For some time now, I have been eager to share my thoughts on how transactional language has infiltrated the discourse of educational reform and associated continuing teacher education. I refer specifically here to how the terminology of related policy has adopted a rather corporate flavour, mimicking patterns of the economic and business world. In the Teaching and Learning International Survey ( OECD, 2018) this ‘resignification of educational language’ (Flubacher & Del Percio, 2017, p. 7) was difficult to ignore. Populated by phrases such as ‘cost effective mechanisms to deliver professional training ‘( p.160) and ‘individual teacher performance in the workplace’ (p. 156), the word ‘indicators’ appears no less than 69 times.

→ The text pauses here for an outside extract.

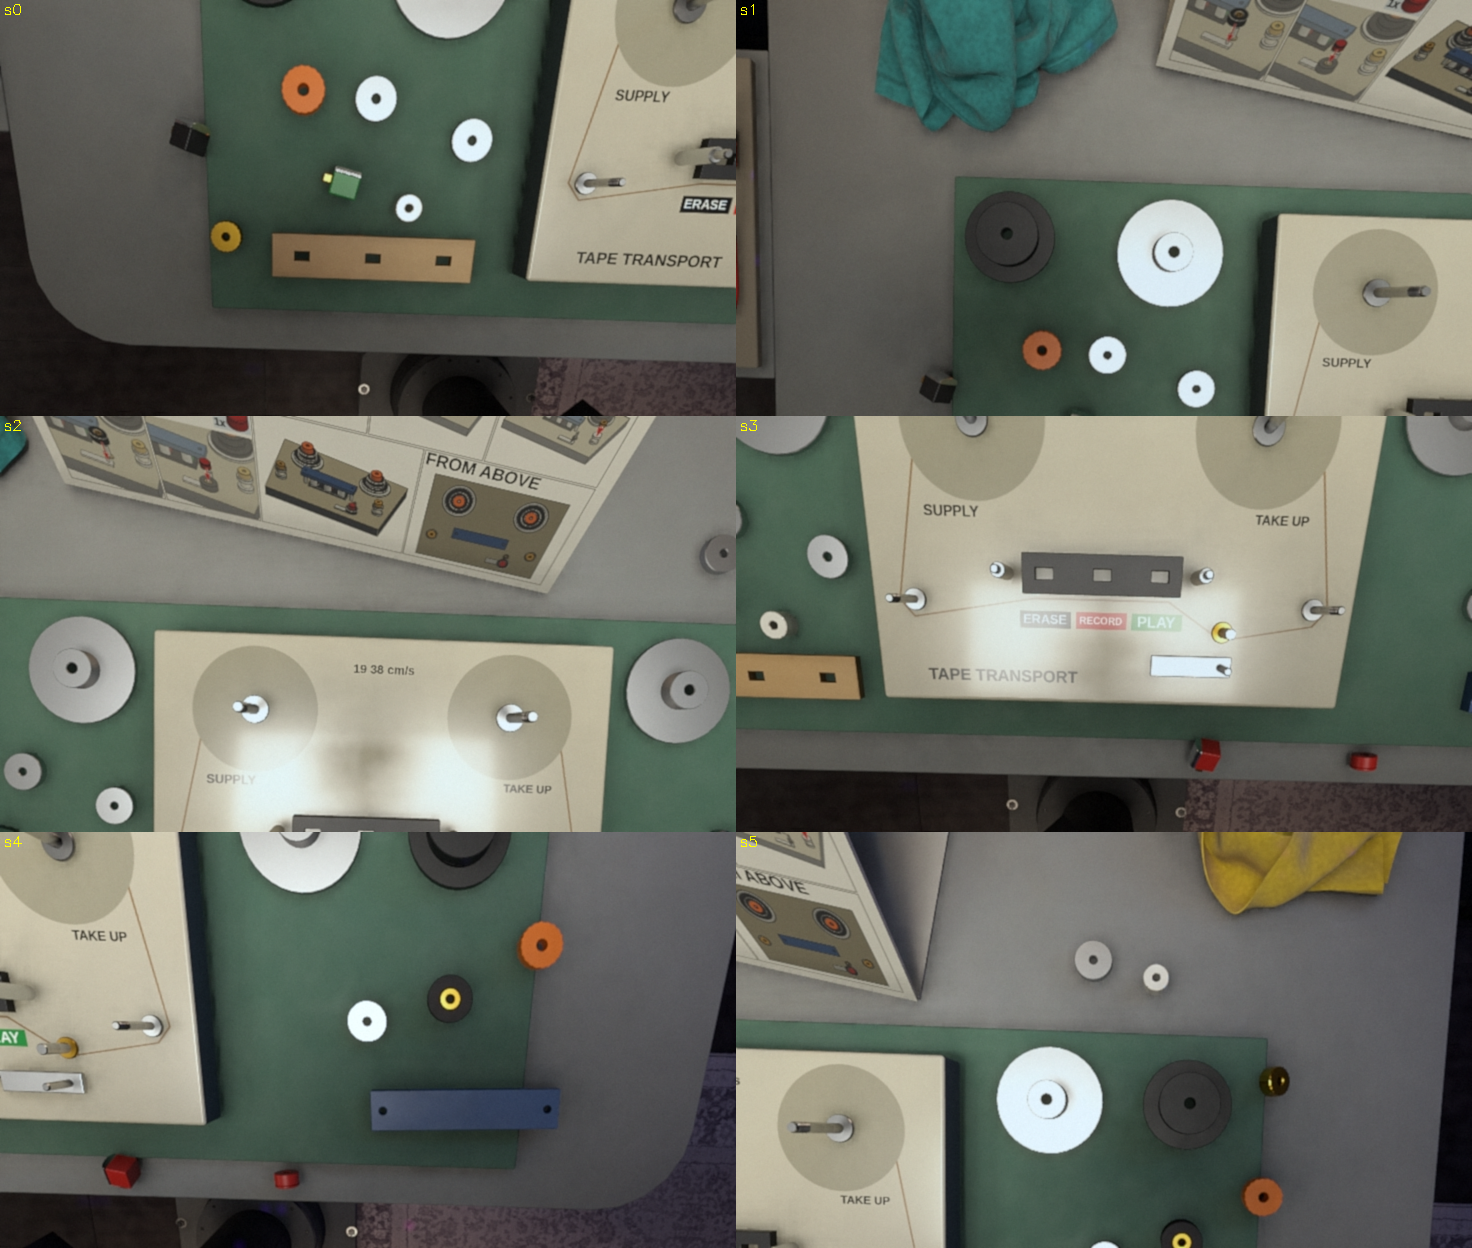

Here in Ireland, recent policy to guide ambitious reform efforts which are aimed at upper secondary education (Department of Education and Youth, 2025) uses the term ‘delivery’ when describing the teacher professional development and learning to support the reforms. The same document is peppered with the term ‘tranche’ in reference to an incremental “roll out” of revised subjects. Notably the Oxford dictionary defines tranche as ‘a financial instalment’ with Investopedia describing tranches as ‘segments of a whole divided up to be more marketable to investors’.

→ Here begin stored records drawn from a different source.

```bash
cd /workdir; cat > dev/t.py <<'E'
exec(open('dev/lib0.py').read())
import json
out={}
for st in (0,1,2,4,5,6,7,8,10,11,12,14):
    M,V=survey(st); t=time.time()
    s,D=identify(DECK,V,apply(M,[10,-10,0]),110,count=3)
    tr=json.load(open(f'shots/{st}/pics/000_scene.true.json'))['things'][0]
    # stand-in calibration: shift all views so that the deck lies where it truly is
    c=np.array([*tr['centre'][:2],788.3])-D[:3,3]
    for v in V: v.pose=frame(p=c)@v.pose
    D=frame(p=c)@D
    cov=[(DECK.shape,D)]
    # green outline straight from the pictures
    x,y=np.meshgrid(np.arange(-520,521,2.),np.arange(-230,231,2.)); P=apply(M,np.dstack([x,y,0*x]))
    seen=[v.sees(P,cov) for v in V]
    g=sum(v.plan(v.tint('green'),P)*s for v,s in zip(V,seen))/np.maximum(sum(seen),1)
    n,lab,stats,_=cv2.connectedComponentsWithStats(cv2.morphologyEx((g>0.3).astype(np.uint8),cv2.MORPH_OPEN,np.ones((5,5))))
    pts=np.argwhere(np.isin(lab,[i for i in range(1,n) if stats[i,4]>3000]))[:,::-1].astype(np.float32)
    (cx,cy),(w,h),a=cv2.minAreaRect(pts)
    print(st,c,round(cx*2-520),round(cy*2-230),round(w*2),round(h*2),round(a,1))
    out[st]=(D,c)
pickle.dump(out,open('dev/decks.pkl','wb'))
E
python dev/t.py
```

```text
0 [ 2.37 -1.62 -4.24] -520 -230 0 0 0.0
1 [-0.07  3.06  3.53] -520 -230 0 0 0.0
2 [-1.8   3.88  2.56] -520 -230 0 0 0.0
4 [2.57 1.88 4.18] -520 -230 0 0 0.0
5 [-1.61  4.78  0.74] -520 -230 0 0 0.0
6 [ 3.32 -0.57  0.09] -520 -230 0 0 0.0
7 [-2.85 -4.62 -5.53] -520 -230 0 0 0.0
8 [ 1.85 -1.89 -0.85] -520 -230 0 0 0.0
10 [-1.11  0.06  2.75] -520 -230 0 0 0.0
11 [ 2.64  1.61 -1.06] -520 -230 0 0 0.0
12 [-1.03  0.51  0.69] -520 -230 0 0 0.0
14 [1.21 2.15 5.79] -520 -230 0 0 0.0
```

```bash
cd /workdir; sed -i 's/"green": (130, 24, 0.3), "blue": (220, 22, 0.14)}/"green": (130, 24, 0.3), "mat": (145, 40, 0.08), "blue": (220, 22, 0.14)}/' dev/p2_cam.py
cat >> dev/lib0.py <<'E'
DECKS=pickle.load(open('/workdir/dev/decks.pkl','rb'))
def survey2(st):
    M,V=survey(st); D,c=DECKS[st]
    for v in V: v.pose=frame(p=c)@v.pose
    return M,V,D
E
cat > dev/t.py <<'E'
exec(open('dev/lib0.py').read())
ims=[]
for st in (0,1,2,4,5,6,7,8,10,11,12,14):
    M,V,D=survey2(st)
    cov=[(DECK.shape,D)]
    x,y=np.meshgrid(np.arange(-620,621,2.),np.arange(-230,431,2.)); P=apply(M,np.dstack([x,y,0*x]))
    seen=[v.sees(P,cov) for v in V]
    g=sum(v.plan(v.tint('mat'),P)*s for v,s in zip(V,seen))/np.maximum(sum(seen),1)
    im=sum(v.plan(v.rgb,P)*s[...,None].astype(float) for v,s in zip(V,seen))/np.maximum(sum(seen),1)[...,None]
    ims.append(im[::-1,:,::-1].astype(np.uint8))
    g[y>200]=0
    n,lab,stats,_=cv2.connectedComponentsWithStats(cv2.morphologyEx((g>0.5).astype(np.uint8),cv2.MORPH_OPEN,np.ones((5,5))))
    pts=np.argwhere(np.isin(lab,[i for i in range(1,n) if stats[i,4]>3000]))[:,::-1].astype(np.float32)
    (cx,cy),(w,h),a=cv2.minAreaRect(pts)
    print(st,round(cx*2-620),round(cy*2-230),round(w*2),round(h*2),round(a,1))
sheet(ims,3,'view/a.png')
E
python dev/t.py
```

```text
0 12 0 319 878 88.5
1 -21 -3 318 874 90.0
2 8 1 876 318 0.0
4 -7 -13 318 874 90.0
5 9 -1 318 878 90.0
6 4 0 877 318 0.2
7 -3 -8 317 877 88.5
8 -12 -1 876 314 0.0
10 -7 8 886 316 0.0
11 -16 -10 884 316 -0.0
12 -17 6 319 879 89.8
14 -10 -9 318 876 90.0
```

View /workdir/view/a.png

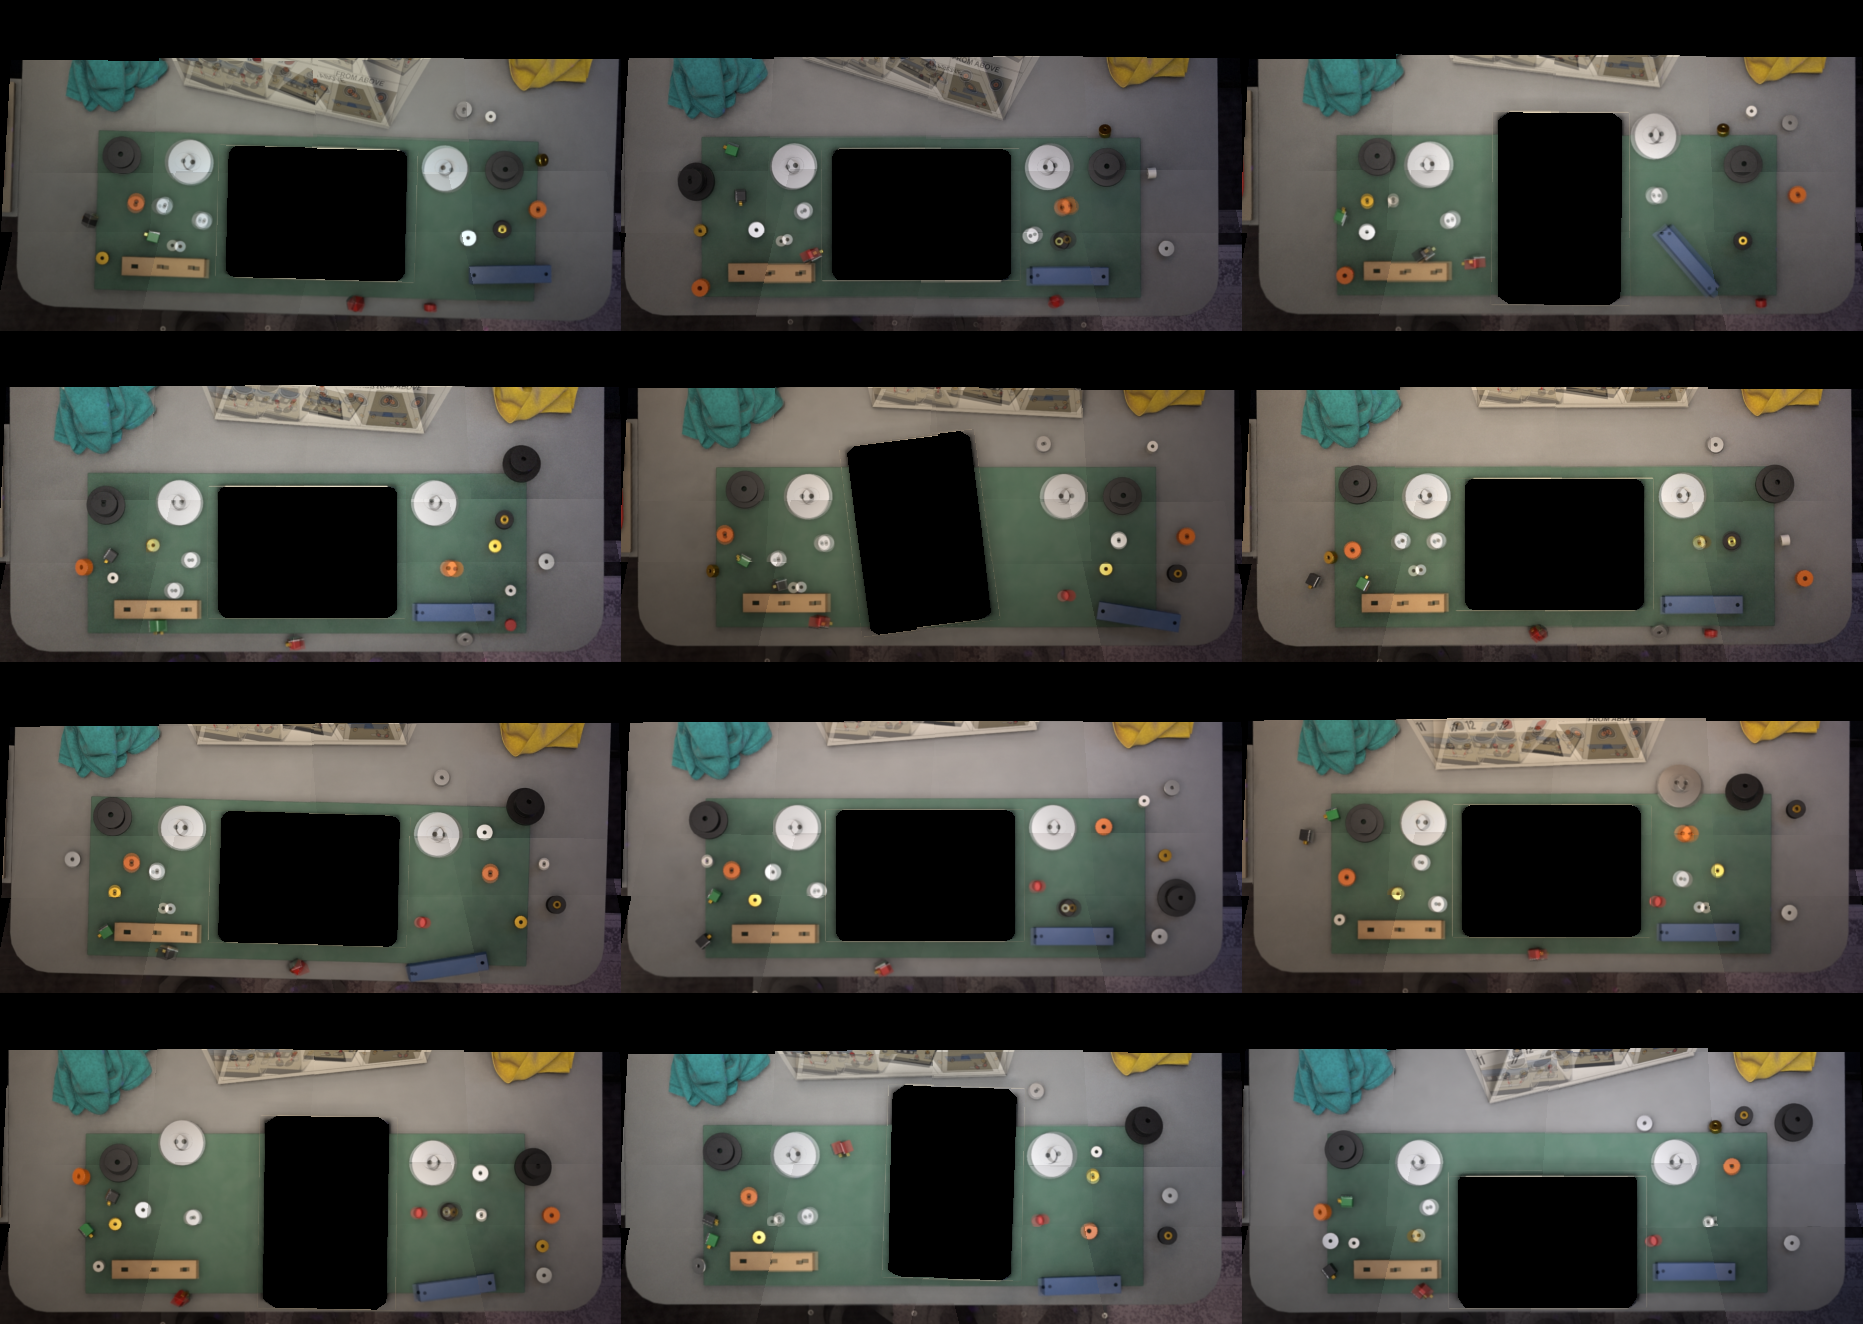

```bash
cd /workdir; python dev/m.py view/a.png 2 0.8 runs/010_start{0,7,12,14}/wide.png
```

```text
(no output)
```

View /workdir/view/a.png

Neoliberalism made us do it!
We should not be surprised that this transactional tenor has infiltrated education policy speak. Since the 1990s, Europe, like much of the western world, has succumbed to the marketisation of education as a competitiveness resource (Sahlberg, 2012) wherein education policy is frequently characterised by successive action plans, target setting and frantic timelines. Cue a distinct catalogue of what Hood (1995, p. 105) once described as ‘new managerial catchwords’ enshrined in a ‘new global vocabulary’ for education. An analogous critique below of three such catchwords often used in the context of education reform and continuing teacher development, attempts to highlight their unsuitability for the sphere of education.
DELIVERY – Quality professional development and learning for teachers during periods of reform is not a ready- made product that travels by courier from some warehouse of ‘packages’ for recipient teachers to unwrap on its arrival. The corpus of research ( Timperley et al., 2007) and direct experience has long shown that knowledge and learning is constructed by the self-identified needs of teachers informed by those of their young learners. Skilful facilitation and dynamic exchange realises this potent process where teachers become the knowledge constructors and shapers of policy, as opposed to mere consumers of that created by others.
ROLL-OUT – Quality professional development and learning is not a vaccine injected en masse into our teacher population during periods of reform ‘…to pep them up, calm them down, or ease their pain’ (Hargreaves, 1994, p.430). Framing it in this way suggests a national marshalling of ‘one shot’ remedies to protect them against the next wave of ‘viral’ reform.
TRAINING – With no disrespect to the process of training in its appropriate context, teacher professional development and learning is not a technical endeavour operated by PowerPoint saturation and rehearsed scripts. The purpose of continuing teacher education is not to ‘indoctrinate’ teachers (Gibbons et al., p.1994) using standard slideshows, but to craft an environment where teachers as thinking professionals navigate complex dilemmas and make sense of reforms according to their unique schools and classrooms.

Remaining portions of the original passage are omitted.